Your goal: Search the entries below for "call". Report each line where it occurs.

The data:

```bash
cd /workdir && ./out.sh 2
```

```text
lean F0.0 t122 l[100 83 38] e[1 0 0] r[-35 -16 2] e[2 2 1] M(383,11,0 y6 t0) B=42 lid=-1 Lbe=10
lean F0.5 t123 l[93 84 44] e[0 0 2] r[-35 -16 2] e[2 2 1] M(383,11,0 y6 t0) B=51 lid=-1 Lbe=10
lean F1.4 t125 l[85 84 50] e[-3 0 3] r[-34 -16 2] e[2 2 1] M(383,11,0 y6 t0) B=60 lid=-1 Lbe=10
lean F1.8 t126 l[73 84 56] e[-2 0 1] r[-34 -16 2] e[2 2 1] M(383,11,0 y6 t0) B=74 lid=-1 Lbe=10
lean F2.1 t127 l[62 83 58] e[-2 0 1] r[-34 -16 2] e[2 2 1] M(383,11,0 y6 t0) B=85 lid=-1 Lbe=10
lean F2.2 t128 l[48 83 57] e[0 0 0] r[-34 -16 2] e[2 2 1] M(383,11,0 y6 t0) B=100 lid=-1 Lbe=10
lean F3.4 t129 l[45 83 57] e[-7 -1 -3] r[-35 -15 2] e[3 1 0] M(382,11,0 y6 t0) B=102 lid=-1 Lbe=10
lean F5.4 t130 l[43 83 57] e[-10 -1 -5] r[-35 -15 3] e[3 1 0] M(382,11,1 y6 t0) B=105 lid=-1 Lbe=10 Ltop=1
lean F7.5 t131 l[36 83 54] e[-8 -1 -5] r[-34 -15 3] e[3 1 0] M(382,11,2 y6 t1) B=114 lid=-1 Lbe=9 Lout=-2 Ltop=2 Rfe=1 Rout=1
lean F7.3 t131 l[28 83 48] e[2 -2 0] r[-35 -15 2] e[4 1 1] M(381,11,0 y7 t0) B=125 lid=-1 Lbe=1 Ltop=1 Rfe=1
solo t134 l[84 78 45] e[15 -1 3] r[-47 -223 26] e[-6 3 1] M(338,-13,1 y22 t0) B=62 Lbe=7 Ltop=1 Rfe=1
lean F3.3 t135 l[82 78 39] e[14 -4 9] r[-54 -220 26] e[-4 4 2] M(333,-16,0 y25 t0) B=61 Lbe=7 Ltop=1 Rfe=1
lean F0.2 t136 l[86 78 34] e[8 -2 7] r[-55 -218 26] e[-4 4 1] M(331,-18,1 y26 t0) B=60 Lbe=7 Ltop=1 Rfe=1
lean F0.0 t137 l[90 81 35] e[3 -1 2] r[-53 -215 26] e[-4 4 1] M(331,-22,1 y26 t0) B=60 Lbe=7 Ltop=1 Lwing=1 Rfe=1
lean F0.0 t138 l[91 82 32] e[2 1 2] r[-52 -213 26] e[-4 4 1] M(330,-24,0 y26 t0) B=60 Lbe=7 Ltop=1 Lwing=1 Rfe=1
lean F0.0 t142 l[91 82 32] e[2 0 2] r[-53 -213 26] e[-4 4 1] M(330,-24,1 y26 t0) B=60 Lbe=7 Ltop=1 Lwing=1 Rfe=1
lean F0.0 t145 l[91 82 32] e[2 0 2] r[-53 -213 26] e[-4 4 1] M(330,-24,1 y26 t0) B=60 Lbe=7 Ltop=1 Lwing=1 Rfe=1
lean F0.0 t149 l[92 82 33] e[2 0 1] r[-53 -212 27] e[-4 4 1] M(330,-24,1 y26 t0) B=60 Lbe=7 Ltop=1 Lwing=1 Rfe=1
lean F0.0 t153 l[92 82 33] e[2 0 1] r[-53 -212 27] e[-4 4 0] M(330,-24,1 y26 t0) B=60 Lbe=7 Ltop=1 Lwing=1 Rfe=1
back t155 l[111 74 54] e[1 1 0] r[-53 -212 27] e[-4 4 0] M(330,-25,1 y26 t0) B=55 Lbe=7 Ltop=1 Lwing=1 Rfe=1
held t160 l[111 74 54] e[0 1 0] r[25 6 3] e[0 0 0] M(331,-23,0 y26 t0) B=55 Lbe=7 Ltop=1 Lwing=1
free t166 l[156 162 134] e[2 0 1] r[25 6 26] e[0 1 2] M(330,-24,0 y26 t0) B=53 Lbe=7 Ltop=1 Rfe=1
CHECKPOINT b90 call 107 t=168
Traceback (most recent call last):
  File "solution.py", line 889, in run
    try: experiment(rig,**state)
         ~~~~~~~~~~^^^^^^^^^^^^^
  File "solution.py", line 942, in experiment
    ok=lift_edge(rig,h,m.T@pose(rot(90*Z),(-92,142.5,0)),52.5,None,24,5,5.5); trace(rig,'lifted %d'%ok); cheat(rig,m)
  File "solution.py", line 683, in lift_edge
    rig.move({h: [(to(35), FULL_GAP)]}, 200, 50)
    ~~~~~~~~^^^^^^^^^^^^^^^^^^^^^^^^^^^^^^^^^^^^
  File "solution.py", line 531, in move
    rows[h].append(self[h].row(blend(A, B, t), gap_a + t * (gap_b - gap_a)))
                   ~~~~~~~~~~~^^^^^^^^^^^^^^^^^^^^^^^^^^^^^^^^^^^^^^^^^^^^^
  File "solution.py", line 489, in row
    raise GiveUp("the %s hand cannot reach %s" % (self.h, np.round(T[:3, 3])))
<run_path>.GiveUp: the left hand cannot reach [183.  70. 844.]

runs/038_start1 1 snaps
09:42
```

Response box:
CHECKPOINT b90 call 107 t=168
Traceback (most recent call last):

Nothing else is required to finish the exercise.